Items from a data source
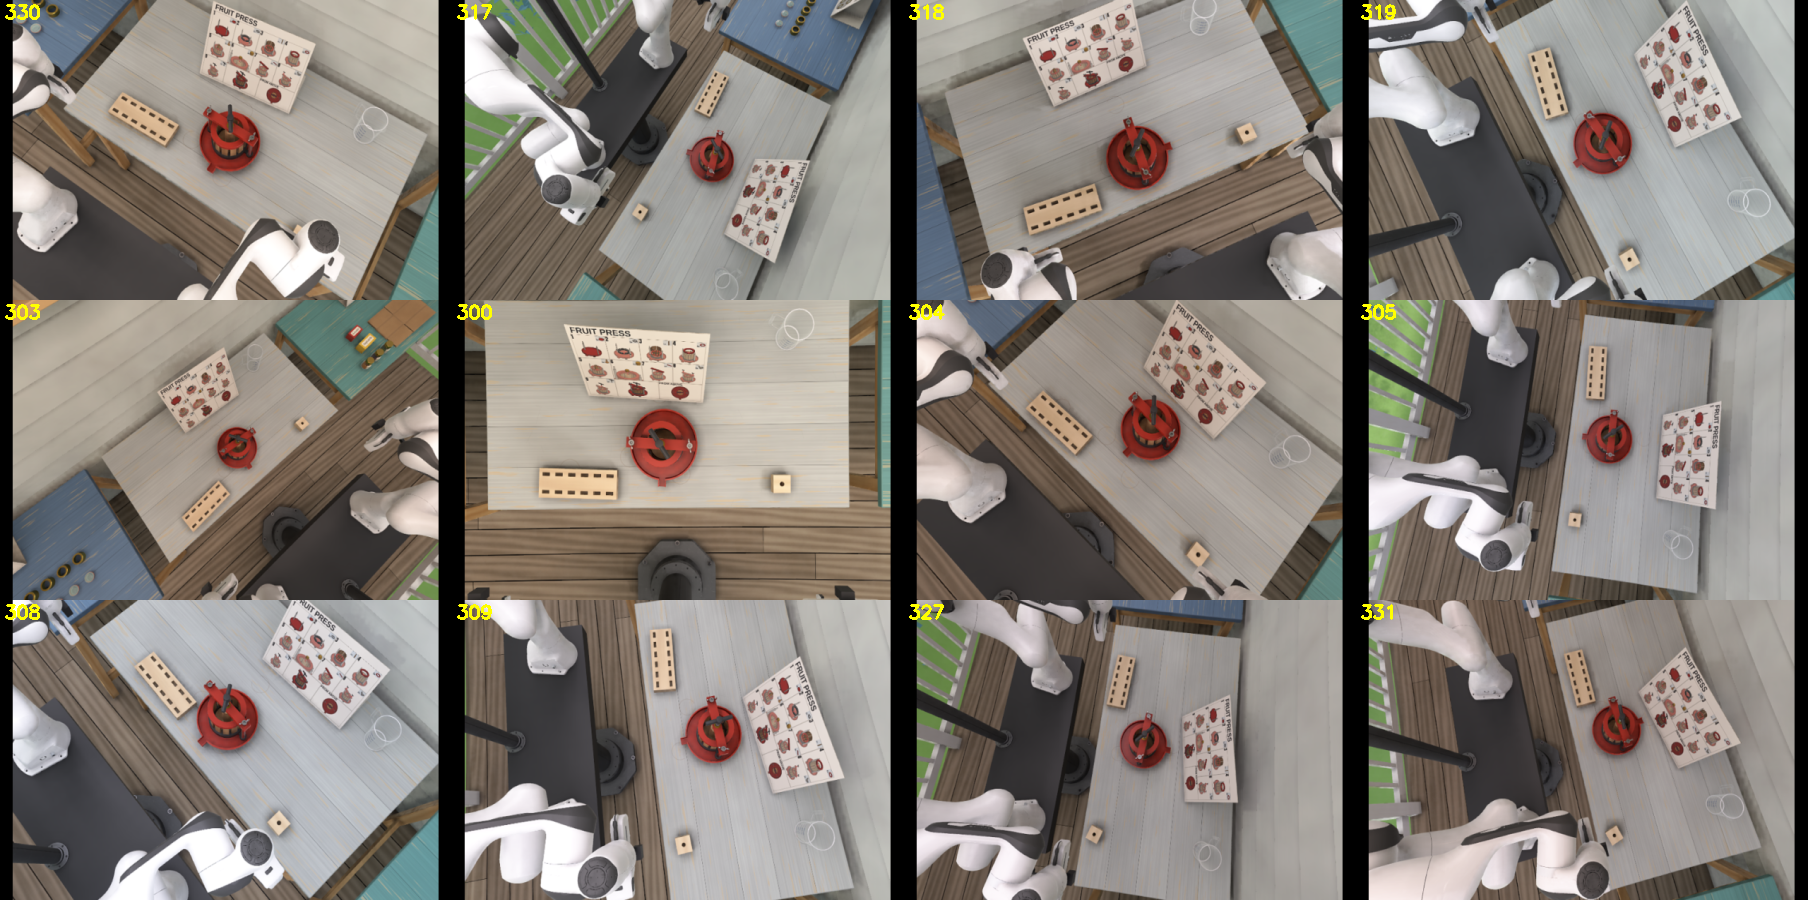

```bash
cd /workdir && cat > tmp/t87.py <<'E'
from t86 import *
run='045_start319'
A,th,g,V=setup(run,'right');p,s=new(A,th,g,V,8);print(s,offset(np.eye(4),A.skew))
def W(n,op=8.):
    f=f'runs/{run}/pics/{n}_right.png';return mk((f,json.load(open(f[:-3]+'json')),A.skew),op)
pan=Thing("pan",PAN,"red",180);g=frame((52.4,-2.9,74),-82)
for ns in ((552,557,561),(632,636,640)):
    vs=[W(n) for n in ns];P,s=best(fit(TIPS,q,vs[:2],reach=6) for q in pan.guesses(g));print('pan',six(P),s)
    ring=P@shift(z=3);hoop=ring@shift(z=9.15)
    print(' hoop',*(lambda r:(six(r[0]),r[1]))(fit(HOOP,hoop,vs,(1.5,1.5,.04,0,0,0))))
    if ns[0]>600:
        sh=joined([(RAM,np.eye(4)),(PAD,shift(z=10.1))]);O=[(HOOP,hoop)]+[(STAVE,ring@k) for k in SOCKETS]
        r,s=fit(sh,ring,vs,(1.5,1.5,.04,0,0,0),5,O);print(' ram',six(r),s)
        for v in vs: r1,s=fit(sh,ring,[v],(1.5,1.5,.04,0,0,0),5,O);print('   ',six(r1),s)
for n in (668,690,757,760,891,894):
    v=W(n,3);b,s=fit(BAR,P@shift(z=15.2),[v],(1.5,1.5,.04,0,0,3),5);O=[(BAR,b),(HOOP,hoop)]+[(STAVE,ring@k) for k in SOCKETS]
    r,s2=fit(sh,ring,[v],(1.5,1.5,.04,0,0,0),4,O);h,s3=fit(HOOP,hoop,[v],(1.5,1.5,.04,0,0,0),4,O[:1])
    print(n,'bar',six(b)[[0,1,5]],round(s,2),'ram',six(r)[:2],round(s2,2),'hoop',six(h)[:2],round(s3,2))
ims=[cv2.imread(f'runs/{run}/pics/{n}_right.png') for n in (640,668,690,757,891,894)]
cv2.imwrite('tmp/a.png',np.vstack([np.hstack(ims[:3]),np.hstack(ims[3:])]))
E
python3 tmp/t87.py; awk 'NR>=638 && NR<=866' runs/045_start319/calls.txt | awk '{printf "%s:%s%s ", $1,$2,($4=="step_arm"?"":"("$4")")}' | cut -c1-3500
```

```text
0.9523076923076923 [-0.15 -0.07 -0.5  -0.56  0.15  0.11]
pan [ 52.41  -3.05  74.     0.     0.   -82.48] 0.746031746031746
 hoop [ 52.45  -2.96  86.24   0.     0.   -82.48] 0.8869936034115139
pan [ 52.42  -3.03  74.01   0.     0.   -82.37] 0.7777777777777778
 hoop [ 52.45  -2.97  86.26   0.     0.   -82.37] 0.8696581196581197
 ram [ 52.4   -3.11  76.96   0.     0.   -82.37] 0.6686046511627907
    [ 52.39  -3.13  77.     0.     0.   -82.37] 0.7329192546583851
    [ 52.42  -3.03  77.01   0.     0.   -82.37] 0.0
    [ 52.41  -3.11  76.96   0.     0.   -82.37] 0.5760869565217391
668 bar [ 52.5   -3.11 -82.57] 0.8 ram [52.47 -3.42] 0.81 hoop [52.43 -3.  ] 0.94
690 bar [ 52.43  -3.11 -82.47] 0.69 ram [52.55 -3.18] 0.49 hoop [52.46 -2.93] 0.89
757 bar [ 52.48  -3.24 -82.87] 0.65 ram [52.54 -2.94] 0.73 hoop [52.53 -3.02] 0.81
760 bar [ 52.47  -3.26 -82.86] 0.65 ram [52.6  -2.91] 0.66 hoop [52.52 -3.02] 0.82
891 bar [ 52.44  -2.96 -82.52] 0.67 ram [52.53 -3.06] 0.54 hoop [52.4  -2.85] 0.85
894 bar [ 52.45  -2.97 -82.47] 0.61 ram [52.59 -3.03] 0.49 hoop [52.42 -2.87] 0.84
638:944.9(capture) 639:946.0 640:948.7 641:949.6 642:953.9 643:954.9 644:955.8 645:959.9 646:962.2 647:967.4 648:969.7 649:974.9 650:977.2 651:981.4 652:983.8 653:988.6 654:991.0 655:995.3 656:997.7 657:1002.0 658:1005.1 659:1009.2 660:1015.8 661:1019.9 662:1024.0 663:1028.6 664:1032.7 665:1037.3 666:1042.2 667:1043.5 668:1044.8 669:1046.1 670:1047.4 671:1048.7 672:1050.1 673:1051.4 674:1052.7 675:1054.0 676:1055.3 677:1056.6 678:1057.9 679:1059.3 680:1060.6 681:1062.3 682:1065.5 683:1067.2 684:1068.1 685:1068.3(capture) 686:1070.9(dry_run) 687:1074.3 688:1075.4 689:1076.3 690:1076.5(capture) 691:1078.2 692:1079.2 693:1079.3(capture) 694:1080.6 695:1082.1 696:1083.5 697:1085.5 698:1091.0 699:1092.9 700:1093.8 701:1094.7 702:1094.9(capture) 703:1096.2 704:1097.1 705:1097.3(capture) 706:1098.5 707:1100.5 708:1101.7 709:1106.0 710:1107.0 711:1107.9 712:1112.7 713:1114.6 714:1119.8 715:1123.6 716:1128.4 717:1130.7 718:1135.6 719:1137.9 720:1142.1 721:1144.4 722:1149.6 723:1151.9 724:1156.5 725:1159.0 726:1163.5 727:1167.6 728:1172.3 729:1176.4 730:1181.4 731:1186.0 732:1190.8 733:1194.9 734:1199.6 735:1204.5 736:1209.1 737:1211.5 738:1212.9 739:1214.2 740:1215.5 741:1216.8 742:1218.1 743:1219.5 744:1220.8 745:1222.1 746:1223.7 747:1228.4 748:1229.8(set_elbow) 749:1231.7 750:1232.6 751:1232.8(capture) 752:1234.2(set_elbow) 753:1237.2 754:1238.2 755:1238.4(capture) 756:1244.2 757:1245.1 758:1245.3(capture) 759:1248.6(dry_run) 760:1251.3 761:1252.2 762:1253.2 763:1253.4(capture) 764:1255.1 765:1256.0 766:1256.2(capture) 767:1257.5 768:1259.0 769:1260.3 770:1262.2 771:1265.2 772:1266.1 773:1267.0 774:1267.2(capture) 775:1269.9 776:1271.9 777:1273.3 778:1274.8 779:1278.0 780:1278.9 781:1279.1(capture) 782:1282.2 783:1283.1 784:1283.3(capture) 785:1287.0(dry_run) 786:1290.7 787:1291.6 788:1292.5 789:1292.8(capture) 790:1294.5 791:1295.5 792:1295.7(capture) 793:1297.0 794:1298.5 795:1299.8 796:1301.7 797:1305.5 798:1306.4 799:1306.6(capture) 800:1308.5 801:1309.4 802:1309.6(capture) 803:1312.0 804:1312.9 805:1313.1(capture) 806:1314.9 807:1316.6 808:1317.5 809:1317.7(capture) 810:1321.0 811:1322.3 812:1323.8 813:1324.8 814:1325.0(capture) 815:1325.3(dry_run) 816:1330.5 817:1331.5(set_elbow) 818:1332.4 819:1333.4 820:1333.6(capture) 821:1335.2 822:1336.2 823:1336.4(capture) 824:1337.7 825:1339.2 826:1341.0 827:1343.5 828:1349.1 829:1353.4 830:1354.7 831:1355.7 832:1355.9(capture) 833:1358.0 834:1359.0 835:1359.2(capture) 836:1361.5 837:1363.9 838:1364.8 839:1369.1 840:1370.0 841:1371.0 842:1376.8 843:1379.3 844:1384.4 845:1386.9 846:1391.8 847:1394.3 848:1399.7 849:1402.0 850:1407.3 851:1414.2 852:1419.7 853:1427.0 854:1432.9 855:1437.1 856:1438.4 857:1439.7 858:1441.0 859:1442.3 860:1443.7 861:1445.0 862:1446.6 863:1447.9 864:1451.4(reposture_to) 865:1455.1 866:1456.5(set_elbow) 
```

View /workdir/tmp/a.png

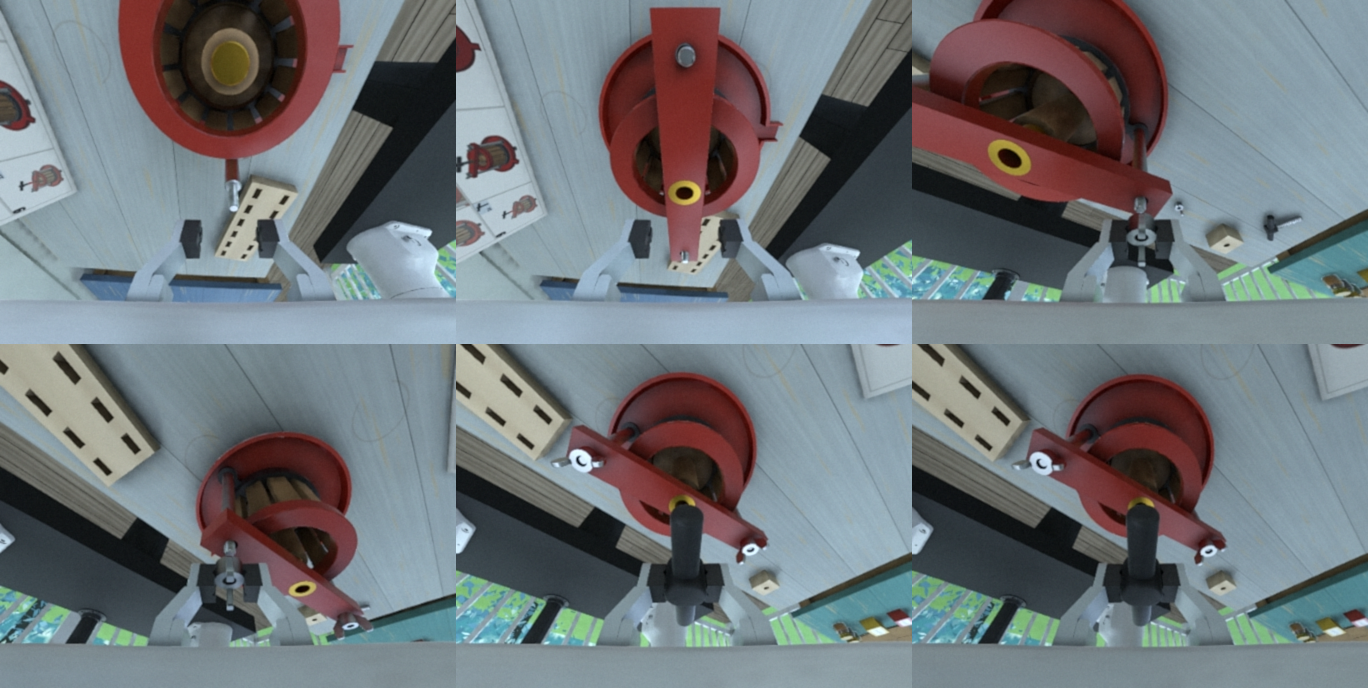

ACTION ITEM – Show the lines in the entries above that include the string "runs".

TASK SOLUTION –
    f=f'runs/{run}/pics/{n}_right.png';return mk((f,json.load(open(f[:-3]+'json')),A.skew),op)
ims=[cv2.imread(f'runs/{run}/pics/{n}_right.png') for n in (640,668,690,757,891,894)]
python3 tmp/t87.py; awk 'NR>=638 && NR<=866' runs/045_start319/calls.txt | awk '{printf "%s:%s%s ", $1,$2,($4=="step_arm"?"":"("$4")")}' | cut -c1-3500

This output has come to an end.